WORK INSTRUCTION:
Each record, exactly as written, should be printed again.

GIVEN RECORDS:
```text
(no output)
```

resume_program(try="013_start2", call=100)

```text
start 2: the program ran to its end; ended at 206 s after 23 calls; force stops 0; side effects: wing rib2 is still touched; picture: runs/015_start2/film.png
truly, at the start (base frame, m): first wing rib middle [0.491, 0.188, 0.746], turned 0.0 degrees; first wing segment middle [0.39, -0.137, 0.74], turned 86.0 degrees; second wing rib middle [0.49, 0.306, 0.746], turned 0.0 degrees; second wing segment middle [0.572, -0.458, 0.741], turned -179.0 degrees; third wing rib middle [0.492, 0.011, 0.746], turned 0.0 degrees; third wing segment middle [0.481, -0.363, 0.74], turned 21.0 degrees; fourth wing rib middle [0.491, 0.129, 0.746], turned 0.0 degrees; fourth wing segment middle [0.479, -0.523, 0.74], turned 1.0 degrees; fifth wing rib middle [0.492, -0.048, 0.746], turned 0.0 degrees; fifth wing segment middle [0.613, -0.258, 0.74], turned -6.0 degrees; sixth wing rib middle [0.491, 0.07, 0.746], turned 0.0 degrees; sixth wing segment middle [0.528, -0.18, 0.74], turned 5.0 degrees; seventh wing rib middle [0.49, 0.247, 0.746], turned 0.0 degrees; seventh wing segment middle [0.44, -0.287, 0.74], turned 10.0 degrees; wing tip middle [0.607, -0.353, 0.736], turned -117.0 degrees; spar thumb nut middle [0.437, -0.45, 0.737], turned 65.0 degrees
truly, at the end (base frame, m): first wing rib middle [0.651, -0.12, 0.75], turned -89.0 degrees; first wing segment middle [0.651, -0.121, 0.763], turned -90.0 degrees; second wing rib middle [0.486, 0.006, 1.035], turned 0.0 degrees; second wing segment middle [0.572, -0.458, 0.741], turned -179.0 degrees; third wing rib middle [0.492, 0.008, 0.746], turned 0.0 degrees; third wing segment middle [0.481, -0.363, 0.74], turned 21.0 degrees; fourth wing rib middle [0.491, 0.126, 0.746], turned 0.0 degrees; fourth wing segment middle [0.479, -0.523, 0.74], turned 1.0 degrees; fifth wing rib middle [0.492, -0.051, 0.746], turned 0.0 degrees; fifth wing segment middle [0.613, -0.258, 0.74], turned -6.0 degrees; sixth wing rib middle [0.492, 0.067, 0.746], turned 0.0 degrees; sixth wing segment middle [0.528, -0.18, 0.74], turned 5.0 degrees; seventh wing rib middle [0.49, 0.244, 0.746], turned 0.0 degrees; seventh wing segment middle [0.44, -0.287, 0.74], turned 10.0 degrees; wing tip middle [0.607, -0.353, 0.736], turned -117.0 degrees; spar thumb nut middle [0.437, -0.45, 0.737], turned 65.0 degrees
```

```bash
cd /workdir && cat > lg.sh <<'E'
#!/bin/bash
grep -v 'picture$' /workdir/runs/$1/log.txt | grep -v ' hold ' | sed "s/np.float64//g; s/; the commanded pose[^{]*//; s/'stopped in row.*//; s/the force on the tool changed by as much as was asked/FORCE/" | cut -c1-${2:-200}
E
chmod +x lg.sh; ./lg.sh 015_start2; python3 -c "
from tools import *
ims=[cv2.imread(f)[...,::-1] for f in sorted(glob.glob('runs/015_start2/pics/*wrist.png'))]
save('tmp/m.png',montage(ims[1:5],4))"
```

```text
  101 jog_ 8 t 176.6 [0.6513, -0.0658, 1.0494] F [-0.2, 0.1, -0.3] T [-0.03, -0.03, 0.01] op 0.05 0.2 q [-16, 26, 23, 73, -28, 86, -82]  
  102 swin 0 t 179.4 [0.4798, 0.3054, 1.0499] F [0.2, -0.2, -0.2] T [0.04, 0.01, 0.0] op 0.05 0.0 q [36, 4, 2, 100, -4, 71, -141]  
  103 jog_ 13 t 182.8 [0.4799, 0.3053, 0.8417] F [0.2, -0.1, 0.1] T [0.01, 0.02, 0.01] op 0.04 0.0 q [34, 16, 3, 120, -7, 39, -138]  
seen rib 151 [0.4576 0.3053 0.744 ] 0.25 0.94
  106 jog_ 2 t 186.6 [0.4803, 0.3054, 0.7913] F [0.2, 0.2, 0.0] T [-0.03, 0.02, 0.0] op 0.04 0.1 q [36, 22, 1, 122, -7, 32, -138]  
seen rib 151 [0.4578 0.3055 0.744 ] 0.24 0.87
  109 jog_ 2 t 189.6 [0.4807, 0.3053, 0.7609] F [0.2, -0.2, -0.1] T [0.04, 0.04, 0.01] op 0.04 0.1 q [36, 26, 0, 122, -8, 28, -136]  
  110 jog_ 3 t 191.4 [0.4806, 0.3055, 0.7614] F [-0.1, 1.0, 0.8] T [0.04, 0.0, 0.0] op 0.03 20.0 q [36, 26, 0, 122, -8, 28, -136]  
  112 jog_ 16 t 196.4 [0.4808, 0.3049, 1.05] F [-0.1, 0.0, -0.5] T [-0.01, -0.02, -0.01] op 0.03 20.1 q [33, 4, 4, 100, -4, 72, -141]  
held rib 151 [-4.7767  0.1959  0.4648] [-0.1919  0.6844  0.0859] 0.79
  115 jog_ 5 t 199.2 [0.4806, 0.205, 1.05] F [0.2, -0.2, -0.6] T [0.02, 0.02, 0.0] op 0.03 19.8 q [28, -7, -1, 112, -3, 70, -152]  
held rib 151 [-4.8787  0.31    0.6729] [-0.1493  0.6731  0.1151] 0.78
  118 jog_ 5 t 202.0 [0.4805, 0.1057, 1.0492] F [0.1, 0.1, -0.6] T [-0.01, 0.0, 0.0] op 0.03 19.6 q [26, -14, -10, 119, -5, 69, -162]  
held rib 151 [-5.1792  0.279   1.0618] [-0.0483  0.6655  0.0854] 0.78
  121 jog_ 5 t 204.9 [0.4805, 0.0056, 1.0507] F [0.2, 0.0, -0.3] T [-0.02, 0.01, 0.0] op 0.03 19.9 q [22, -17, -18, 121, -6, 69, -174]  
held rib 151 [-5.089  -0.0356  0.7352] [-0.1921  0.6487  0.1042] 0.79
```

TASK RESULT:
```text
(no output)
```

resume_program(try="013_start2", call=100)

```text
start 2: the program ran to its end; ended at 206 s after 23 calls; force stops 0; side effects: wing rib2 is still touched; picture: runs/015_start2/film.png
truly, at the start (base frame, m): first wing rib middle [0.491, 0.188, 0.746], turned 0.0 degrees; first wing segment middle [0.39, -0.137, 0.74], turned 86.0 degrees; second wing rib middle [0.49, 0.306, 0.746], turned 0.0 degrees; second wing segment middle [0.572, -0.458, 0.741], turned -179.0 degrees; third wing rib middle [0.492, 0.011, 0.746], turned 0.0 degrees; third wing segment middle [0.481, -0.363, 0.74], turned 21.0 degrees; fourth wing rib middle [0.491, 0.129, 0.746], turned 0.0 degrees; fourth wing segment middle [0.479, -0.523, 0.74], turned 1.0 degrees; fifth wing rib middle [0.492, -0.048, 0.746], turned 0.0 degrees; fifth wing segment middle [0.613, -0.258, 0.74], turned -6.0 degrees; sixth wing rib middle [0.491, 0.07, 0.746], turned 0.0 degrees; sixth wing segment middle [0.528, -0.18, 0.74], turned 5.0 degrees; seventh wing rib middle [0.49, 0.247, 0.746], turned 0.0 degrees; seventh wing segment middle [0.44, -0.287, 0.74], turned 10.0 degrees; wing tip middle [0.607, -0.353, 0.736], turned -117.0 degrees; spar thumb nut middle [0.437, -0.45, 0.737], turned 65.0 degrees
truly, at the end (base frame, m): first wing rib middle [0.651, -0.12, 0.75], turned -89.0 degrees; first wing segment middle [0.651, -0.121, 0.763], turned -90.0 degrees; second wing rib middle [0.486, 0.006, 1.035], turned 0.0 degrees; second wing segment middle [0.572, -0.458, 0.741], turned -179.0 degrees; third wing rib middle [0.492, 0.008, 0.746], turned 0.0 degrees; third wing segment middle [0.481, -0.363, 0.74], turned 21.0 degrees; fourth wing rib middle [0.491, 0.126, 0.746], turned 0.0 degrees; fourth wing segment middle [0.479, -0.523, 0.74], turned 1.0 degrees; fifth wing rib middle [0.492, -0.051, 0.746], turned 0.0 degrees; fifth wing segment middle [0.613, -0.258, 0.74], turned -6.0 degrees; sixth wing rib middle [0.492, 0.067, 0.746], turned 0.0 degrees; sixth wing segment middle [0.528, -0.18, 0.74], turned 5.0 degrees; seventh wing rib middle [0.49, 0.244, 0.746], turned 0.0 degrees; seventh wing segment middle [0.44, -0.287, 0.74], turned 10.0 degrees; wing tip middle [0.607, -0.353, 0.736], turned -117.0 degrees; spar thumb nut middle [0.437, -0.45, 0.737], turned 65.0 degrees
```

```bash
cd /workdir && cat > lg.sh <<'E'
#!/bin/bash
grep -v 'picture$' /workdir/runs/$1/log.txt | grep -v ' hold ' | sed "s/np.float64//g; s/; the commanded pose[^{]*//; s/'stopped in row.*//; s/the force on the tool changed by as much as was asked/FORCE/" | cut -c1-${2:-200}
E
chmod +x lg.sh; ./lg.sh 015_start2; python3 -c "
from tools import *
ims=[cv2.imread(f)[...,::-1] for f in sorted(glob.glob('runs/015_start2/pics/*wrist.png'))]
save('tmp/m.png',montage(ims[1:5],4))"
```

```text
  101 jog_ 8 t 176.6 [0.6513, -0.0658, 1.0494] F [-0.2, 0.1, -0.3] T [-0.03, -0.03, 0.01] op 0.05 0.2 q [-16, 26, 23, 73, -28, 86, -82]  
  102 swin 0 t 179.4 [0.4798, 0.3054, 1.0499] F [0.2, -0.2, -0.2] T [0.04, 0.01, 0.0] op 0.05 0.0 q [36, 4, 2, 100, -4, 71, -141]  
  103 jog_ 13 t 182.8 [0.4799, 0.3053, 0.8417] F [0.2, -0.1, 0.1] T [0.01, 0.02, 0.01] op 0.04 0.0 q [34, 16, 3, 120, -7, 39, -138]  
seen rib 151 [0.4576 0.3053 0.744 ] 0.25 0.94
  106 jog_ 2 t 186.6 [0.4803, 0.3054, 0.7913] F [0.2, 0.2, 0.0] T [-0.03, 0.02, 0.0] op 0.04 0.1 q [36, 22, 1, 122, -7, 32, -138]  
seen rib 151 [0.4578 0.3055 0.744 ] 0.24 0.87
  109 jog_ 2 t 189.6 [0.4807, 0.3053, 0.7609] F [0.2, -0.2, -0.1] T [0.04, 0.04, 0.01] op 0.04 0.1 q [36, 26, 0, 122, -8, 28, -136]  
  110 jog_ 3 t 191.4 [0.4806, 0.3055, 0.7614] F [-0.1, 1.0, 0.8] T [0.04, 0.0, 0.0] op 0.03 20.0 q [36, 26, 0, 122, -8, 28, -136]  
  112 jog_ 16 t 196.4 [0.4808, 0.3049, 1.05] F [-0.1, 0.0, -0.5] T [-0.01, -0.02, -0.01] op 0.03 20.1 q [33, 4, 4, 100, -4, 72, -141]  
held rib 151 [-4.7767  0.1959  0.4648] [-0.1919  0.6844  0.0859] 0.79
  115 jog_ 5 t 199.2 [0.4806, 0.205, 1.05] F [0.2, -0.2, -0.6] T [0.02, 0.02, 0.0] op 0.03 19.8 q [28, -7, -1, 112, -3, 70, -152]  
held rib 151 [-4.8787  0.31    0.6729] [-0.1493  0.6731  0.1151] 0.78
  118 jog_ 5 t 202.0 [0.4805, 0.1057, 1.0492] F [0.1, 0.1, -0.6] T [-0.01, 0.0, 0.0] op 0.03 19.6 q [26, -14, -10, 119, -5, 69, -162]  
held rib 151 [-5.1792  0.279   1.0618] [-0.0483  0.6655  0.0854] 0.78
  121 jog_ 5 t 204.9 [0.4805, 0.0056, 1.0507] F [0.2, 0.0, -0.3] T [-0.02, 0.01, 0.0] op 0.03 19.9 q [22, -17, -18, 121, -6, 69, -174]  
held rib 151 [-5.089  -0.0356  0.7352] [-0.1921  0.6487  0.1042] 0.79
```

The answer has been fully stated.